The scale of Q2's corporate performance is difficult to overstate. According to FactSet, S&P 500 companies are projected to report year-over-year earnings growth of 23.6% for Q2 2026, which, if confirmed, would mark the second consecutive quarter of above-20% growth. Critically, analysts revised their Q2 estimates upward by 3.4% during the quarter itself, bucking the typical pattern of cuts of around 4% seen consistently over the past two decades. The breadth of the outperformance has been striking, too. JPMorgan delivered a spectacular Q2 EPS of $6.14 against a consensus of $5.85, on revenue of $58.02 billion versus the $50.19 billion expected.

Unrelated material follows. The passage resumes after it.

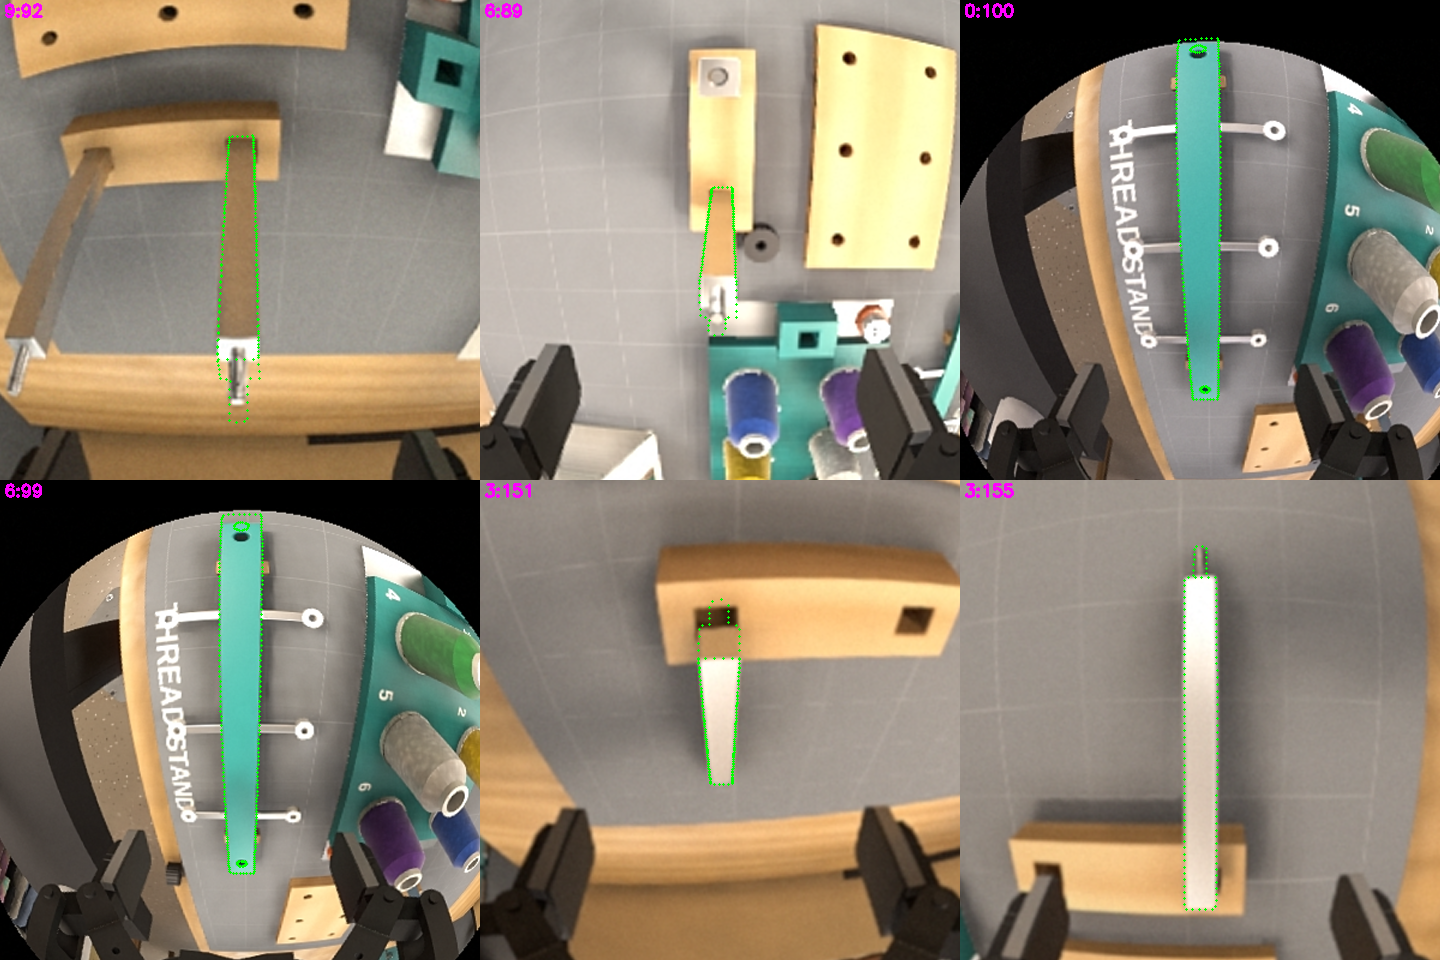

Bank of America reported revenue of $31.7 billion, topping estimates, with investment banking fees up 50% year over year. The energy sector has also been an unexpected driver of market growth, with energy earnings estimates surging from 48% year-over-year growth at the start of Q2 to 123% by its end, driven by elevated oil prices during the height of the Iran conflict. Even the semiconductor space, which had been nursing its wounds after June's brutal Broadcom-led sell-off, found its footing this week: the VanEck Semiconductor ETF climbed 2.5% on Tuesday, with AMD and Intel each rising 2% after strong signals from ASML. The weight of this earnings momentum is real: It is, as one analyst noted, the primary source of the S&P 500's returns this year, with the price-to-earnings multiples have actually contracted by 13% YTD while earnings have risen 20%. That is not a speculative bubble; it is a market being dragged higher by fundamentals even as valuation headwinds persist.

The Fed wildcard

The fly in the ointment, and it is a sizable one, is that the earnings narrative and the monetary policy story are pulling in opposite directions, and the latter may yet win out. Nine of the eighteen FOMC participants who submitted projections at June's meeting indicated they expected at least one rate hike before the year’s end, moving the median year-end rate projection to 3.8% from 3.4% in March. Tuesday's soft CPI print offered some temporary relief: The probability of a rate hike at the July 29 Fed meeting fell to 25.1% after the data release, from 33.1% the week prior. However, this may only prove to be a relatively short-lived reprieve. Treasury futures are now pointing to a 25-basis-point rate hike by as early as October, with a second hike expected by April 2027. If this trajectory proves to be accurate, that would materially compress the equity risk premium at current valuations. The complicating factor is new Fed Chair Warsh himself, who has made a point of abandoning the regulator’s tradition of forward guidance, leaving markets to infer his intentions from limited signals. At the ECB forum in Sintra earlier in July, he noted only that "we've seen that prices are too high" – a characteristically cryptic remark that gave markets nothing to trade on. For now, producer prices for June also came in below expectations, aligning with the soft CPI report and further trimming near-term rate-hike risks. But with Iran strikes resuming and oil prices under renewed upward pressure, that comfort could evaporate quickly. The S&P 500 is just now entering the heart of its earnings season, with Magnificent 7 results still to come. And while stocks are surely in better shape than they were a fortnight ago, the July 29 FOMC meeting looms over everything, and until Warsh shows his hand, the ceiling on this market will remain stubbornly and frustratingly close.